Anti-war protesters have been holding rallies in a number of countries, as American-led military action against Iraq seems all but certain. American demonstrations are being held in Washington DC and several other cities, just a day before an emergency summit between President George W Bush and his main allies, the British and Spanish leaders.
  
In Germany, 100,000 people with candles formed a 35km (22-mile) long "chain of light" in Berlin on Saturday evening. And Italian organisers said 400,000 people attended an anti-war rally in Milan, but other protests in Europe were on a smaller scale than last month's huge demonstrations.
  
Earlier in the day, rallies were held across Asia, including Thailand, New Zealand, Japan and Australia. In Washington DC, an estimated 20,000 marchers set off from the Washington Monument.
  
"President Bush, listen to your people, the American people before you today who say 'No war in Iraq'," student Peta Lindsay told the crowd.
  
Thousands attended protests across Australia
  
The scale of the protest was much smaller than January's rally, which saw 100,000 people gather outside the White House, the largest demonstration seen in the city since the days of the Vietnam war. Organisers said that buses would bring marchers from more than 100 US cities.
  
Many protesters are saying they believe this weekend could be the final opportunity for diplomacy - and for protesters to make their voices heard. "It's absolutely critical, maybe the most critical moment to prevent the war," Chuck Kauffman, one of the protest organisers, told the French news agency AFP.
  
Protests are also being held in Los Angeles and San Francisco. A small pro-war demonstration was held in Washington, with others planned for Atlanta, Georgia and Philadelphia, Pennsylvania.
  
In the UK, the Stop the War coalition held protests in London and other cities, including Leeds and Newcastle, in "solidarity" with US marchers.
  
A small but vocal protest in Cairo Muslim groups also marched through central London calling on Islamic nations not to support a US-led war.
  
Rallies were also held in Russia, but turnout was low.
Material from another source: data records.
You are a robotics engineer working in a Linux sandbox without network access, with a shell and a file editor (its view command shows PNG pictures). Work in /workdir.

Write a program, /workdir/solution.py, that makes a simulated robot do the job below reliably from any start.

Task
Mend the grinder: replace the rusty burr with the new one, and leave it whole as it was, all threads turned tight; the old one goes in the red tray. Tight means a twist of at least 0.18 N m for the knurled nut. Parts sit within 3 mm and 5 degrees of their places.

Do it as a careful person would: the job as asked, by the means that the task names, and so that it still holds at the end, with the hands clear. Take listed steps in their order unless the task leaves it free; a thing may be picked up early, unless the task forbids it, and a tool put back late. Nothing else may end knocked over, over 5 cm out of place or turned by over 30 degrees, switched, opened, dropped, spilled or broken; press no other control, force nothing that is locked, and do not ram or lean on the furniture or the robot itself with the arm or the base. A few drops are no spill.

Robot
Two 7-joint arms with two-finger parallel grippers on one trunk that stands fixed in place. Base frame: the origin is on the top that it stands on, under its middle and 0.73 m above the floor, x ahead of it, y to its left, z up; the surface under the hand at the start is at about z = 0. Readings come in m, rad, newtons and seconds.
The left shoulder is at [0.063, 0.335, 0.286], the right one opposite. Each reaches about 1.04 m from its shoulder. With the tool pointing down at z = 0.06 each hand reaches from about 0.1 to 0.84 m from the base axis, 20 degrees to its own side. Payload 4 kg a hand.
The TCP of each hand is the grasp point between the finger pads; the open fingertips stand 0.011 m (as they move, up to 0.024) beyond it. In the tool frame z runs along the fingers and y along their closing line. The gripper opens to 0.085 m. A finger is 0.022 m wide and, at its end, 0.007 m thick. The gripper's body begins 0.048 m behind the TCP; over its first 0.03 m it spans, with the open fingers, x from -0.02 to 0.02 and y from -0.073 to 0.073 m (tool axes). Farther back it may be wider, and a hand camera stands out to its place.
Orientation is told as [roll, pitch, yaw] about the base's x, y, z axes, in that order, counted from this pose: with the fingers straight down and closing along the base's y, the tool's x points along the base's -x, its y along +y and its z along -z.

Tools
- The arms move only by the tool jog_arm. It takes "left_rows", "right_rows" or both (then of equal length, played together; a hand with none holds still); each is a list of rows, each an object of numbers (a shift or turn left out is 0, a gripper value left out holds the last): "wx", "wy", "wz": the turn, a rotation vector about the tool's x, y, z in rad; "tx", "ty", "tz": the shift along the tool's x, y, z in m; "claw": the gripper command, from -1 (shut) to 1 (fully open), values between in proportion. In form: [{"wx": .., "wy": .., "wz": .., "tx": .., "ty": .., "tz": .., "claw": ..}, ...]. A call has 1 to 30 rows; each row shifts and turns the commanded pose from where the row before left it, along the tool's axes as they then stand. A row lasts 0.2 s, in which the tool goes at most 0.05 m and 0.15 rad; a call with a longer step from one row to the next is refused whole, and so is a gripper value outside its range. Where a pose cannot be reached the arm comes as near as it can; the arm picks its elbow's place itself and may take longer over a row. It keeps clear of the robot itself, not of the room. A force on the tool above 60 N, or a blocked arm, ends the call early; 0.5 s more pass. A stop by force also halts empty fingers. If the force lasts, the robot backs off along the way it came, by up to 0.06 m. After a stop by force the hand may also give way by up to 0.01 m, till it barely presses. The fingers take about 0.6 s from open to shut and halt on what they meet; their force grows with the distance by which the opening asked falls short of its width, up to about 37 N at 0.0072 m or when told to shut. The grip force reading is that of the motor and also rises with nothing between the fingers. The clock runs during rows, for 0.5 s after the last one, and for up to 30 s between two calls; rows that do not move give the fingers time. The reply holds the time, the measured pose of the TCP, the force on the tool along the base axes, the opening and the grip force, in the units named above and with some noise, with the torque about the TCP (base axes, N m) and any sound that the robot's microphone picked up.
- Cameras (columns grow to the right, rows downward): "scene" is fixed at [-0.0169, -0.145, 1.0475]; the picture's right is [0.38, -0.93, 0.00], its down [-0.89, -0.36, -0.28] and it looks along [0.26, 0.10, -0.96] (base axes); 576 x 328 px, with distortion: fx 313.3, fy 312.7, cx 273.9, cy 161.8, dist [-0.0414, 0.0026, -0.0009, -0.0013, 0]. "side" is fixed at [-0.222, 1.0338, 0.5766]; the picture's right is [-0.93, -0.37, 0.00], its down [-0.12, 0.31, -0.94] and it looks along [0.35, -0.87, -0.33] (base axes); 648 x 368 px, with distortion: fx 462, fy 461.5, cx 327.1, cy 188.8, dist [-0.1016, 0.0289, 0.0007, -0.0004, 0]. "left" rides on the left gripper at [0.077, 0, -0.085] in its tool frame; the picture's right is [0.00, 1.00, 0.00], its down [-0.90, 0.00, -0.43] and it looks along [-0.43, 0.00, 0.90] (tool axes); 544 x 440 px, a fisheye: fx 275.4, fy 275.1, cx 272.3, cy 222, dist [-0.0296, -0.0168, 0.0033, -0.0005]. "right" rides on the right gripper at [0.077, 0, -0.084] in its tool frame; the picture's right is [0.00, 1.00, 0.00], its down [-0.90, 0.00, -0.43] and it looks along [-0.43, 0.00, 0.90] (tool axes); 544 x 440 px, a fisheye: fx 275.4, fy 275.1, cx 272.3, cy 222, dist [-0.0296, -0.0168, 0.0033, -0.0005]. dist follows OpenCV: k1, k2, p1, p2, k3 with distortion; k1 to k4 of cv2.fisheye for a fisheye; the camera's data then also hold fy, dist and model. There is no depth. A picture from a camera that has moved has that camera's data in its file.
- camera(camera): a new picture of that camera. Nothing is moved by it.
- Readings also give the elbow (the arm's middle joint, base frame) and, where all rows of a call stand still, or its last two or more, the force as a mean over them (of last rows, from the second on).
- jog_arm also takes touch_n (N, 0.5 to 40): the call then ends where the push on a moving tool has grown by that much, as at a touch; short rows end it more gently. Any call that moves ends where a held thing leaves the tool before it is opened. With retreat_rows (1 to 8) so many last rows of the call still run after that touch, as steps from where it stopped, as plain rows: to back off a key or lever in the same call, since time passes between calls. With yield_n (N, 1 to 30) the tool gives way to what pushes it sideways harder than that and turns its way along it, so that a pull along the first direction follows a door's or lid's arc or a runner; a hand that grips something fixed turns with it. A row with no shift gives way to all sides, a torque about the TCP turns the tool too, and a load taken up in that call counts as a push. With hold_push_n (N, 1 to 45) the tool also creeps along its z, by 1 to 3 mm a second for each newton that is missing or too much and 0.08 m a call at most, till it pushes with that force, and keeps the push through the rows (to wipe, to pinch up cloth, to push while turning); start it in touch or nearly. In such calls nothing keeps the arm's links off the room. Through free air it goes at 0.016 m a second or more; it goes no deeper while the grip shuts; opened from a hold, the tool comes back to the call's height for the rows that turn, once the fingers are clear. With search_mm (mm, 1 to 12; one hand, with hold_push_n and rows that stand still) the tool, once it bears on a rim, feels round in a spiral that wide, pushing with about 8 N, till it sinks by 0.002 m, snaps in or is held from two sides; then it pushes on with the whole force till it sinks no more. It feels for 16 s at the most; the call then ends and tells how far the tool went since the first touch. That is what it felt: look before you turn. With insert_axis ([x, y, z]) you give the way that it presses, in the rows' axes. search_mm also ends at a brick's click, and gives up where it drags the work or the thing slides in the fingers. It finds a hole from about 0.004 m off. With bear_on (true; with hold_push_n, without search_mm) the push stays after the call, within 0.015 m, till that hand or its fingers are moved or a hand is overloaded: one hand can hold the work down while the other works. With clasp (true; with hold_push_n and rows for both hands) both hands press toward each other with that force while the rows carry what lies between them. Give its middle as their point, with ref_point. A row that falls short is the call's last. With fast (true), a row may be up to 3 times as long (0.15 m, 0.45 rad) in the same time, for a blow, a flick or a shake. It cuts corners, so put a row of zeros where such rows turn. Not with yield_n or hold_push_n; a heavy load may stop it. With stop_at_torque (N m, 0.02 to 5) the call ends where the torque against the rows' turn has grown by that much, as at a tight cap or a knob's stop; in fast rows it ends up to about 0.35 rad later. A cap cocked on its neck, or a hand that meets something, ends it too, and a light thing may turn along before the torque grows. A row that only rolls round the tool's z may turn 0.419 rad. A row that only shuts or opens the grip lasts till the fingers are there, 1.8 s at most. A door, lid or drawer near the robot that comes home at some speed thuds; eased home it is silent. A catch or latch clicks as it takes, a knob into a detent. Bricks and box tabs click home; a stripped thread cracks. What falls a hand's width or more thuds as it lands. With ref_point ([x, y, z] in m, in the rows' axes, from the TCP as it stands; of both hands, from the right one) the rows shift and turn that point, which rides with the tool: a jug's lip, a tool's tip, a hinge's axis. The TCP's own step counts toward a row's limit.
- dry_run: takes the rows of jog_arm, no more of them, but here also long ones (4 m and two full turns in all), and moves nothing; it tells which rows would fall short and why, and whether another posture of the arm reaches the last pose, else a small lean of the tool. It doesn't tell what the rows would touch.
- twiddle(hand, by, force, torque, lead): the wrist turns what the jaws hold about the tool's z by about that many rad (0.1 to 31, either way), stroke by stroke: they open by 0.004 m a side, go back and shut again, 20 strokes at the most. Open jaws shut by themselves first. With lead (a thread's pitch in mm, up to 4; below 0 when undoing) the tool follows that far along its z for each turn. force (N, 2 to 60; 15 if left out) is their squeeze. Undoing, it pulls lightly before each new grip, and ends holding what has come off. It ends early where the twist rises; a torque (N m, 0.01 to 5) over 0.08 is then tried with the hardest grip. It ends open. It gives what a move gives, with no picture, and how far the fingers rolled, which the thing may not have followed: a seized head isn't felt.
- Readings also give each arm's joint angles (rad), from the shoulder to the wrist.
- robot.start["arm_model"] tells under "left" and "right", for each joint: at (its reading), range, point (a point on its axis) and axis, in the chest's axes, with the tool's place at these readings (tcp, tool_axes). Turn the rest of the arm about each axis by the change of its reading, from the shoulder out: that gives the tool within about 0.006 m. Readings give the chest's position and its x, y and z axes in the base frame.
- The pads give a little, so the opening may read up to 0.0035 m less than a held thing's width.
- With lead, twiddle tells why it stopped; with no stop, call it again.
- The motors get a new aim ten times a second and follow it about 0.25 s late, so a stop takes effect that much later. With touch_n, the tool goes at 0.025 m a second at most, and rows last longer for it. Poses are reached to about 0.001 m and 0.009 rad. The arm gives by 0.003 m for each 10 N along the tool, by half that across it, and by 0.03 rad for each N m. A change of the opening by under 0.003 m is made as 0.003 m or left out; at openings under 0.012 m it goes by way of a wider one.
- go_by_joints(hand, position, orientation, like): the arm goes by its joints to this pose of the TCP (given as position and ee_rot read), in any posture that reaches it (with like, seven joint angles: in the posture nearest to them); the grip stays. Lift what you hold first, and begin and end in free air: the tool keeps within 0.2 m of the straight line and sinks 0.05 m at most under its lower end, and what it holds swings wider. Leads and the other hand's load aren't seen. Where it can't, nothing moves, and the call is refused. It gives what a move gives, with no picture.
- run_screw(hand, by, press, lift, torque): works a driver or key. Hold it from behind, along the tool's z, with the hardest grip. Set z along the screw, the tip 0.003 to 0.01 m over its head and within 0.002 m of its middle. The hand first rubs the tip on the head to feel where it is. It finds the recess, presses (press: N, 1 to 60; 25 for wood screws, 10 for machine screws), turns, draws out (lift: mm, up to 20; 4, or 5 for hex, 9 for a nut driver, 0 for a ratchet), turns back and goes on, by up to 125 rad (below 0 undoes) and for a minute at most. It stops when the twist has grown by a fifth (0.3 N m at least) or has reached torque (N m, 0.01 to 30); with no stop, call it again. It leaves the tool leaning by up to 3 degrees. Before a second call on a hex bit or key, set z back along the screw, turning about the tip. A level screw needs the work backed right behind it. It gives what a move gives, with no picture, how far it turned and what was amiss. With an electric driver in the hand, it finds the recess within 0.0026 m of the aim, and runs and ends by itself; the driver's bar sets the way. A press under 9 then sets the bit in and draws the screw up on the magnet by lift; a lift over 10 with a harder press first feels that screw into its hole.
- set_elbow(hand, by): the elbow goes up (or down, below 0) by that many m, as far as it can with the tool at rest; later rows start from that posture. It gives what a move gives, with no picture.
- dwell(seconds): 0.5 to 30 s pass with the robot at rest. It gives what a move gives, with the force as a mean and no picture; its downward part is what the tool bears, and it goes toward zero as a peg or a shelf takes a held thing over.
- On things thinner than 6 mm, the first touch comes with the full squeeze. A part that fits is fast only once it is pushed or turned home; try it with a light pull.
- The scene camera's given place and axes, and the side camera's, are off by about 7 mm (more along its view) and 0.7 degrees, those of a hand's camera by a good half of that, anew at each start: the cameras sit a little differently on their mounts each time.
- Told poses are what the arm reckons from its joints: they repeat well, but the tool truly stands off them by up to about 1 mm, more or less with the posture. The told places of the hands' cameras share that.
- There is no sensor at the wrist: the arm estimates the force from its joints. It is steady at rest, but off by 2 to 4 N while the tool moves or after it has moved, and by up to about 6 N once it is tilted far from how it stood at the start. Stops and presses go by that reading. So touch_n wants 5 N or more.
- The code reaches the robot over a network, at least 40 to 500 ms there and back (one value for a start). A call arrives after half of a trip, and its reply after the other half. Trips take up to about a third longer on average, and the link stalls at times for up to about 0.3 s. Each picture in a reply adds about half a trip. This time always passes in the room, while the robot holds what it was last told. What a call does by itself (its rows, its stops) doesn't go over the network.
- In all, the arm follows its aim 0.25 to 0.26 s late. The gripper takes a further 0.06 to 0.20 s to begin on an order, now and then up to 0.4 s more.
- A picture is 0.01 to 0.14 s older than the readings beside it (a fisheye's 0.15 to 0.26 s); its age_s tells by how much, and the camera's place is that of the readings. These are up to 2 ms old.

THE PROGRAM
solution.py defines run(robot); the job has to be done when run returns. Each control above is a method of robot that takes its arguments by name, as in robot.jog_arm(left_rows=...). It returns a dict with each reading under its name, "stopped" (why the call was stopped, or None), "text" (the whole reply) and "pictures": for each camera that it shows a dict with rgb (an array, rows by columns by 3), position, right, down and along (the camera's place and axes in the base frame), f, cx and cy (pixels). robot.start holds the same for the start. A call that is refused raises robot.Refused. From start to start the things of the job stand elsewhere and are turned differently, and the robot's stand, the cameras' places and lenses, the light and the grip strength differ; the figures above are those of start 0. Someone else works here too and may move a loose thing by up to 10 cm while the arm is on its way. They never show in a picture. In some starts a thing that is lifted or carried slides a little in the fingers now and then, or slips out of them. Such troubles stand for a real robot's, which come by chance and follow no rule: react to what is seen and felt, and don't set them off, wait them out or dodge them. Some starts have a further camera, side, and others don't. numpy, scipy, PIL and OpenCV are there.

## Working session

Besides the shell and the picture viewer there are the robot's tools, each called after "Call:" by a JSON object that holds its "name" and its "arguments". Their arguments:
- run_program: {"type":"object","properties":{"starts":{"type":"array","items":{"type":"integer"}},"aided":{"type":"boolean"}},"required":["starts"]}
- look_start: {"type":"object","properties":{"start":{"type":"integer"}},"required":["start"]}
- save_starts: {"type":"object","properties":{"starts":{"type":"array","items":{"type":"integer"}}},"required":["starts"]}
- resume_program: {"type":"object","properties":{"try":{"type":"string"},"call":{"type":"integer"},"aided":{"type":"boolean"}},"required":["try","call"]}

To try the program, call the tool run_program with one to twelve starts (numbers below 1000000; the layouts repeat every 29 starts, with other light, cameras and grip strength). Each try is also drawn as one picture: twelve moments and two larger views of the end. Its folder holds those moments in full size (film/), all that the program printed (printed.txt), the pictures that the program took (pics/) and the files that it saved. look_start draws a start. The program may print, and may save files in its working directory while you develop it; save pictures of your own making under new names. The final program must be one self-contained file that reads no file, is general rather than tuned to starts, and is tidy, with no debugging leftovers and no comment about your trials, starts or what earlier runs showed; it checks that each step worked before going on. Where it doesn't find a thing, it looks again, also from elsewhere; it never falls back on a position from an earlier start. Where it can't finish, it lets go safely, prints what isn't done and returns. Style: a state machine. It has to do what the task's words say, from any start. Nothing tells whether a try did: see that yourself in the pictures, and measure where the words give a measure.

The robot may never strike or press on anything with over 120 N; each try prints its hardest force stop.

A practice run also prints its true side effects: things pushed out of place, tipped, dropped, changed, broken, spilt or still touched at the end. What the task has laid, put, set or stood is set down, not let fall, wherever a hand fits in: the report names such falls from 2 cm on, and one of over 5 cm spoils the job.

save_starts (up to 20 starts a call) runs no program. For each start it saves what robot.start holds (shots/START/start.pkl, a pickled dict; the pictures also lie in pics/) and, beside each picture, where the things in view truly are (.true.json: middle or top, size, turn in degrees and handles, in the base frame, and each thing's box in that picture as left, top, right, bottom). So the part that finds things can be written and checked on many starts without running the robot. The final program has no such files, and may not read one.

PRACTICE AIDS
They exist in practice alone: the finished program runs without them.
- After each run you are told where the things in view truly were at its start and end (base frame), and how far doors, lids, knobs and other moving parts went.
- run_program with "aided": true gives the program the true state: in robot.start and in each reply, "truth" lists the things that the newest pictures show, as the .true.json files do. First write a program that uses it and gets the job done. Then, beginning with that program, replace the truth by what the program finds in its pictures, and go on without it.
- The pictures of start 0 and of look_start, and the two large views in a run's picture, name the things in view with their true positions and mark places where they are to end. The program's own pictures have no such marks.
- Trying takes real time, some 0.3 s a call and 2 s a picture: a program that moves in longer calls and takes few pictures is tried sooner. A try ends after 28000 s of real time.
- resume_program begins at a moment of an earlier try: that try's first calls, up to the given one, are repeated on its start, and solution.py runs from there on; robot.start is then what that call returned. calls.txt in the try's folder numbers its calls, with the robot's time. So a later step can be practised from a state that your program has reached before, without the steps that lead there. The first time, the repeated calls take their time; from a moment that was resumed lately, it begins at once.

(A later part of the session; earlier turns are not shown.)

The BBC's Nikolai Gorshkov says many Russians are resigned to an inevitable US attack and the passers-by he met seemed more preoccupied with their own day-to-day problems.
  
Anti-war and anti-US rhetoric was fiery in the Egyptian capital, where around 300 demonstrators gathered at Cairo University, outnumbered by heavily armed riot police.
  
But many students refused to join the protests, saying that, while they rejected US polices and opposed war with Iraq, they were also fed up with demonstrating when neither the US nor their own government listened to them.
  
Hours earlier, more than 3,000 demonstrators in Christ Church, New Zealand, marched to the city's central square, chanting "Give Peace a Chance", with another 1,000 turning out in the city of Dunedin.
  
Thousands of Australians attended protests in Melbourne, Brisbane and Sydney, holding peace picnics and education sessions.
  
Thailand saw more than 3,000 people stage a protest outside the United Nations building in the capital, Bangkok, shouting anti-war chants and holding banners with slogans such as "No Bush oil" and "UN stand up to the US".
  
And around 10,000 people marched through a central shopping district in Tokyo, Japan, protesting against the government's support for US-led action in Iraq.
  
On Sunday, peace vigils are planned in more than more than 2,800 cities in about 100 countries, the Associated Press news agency reported.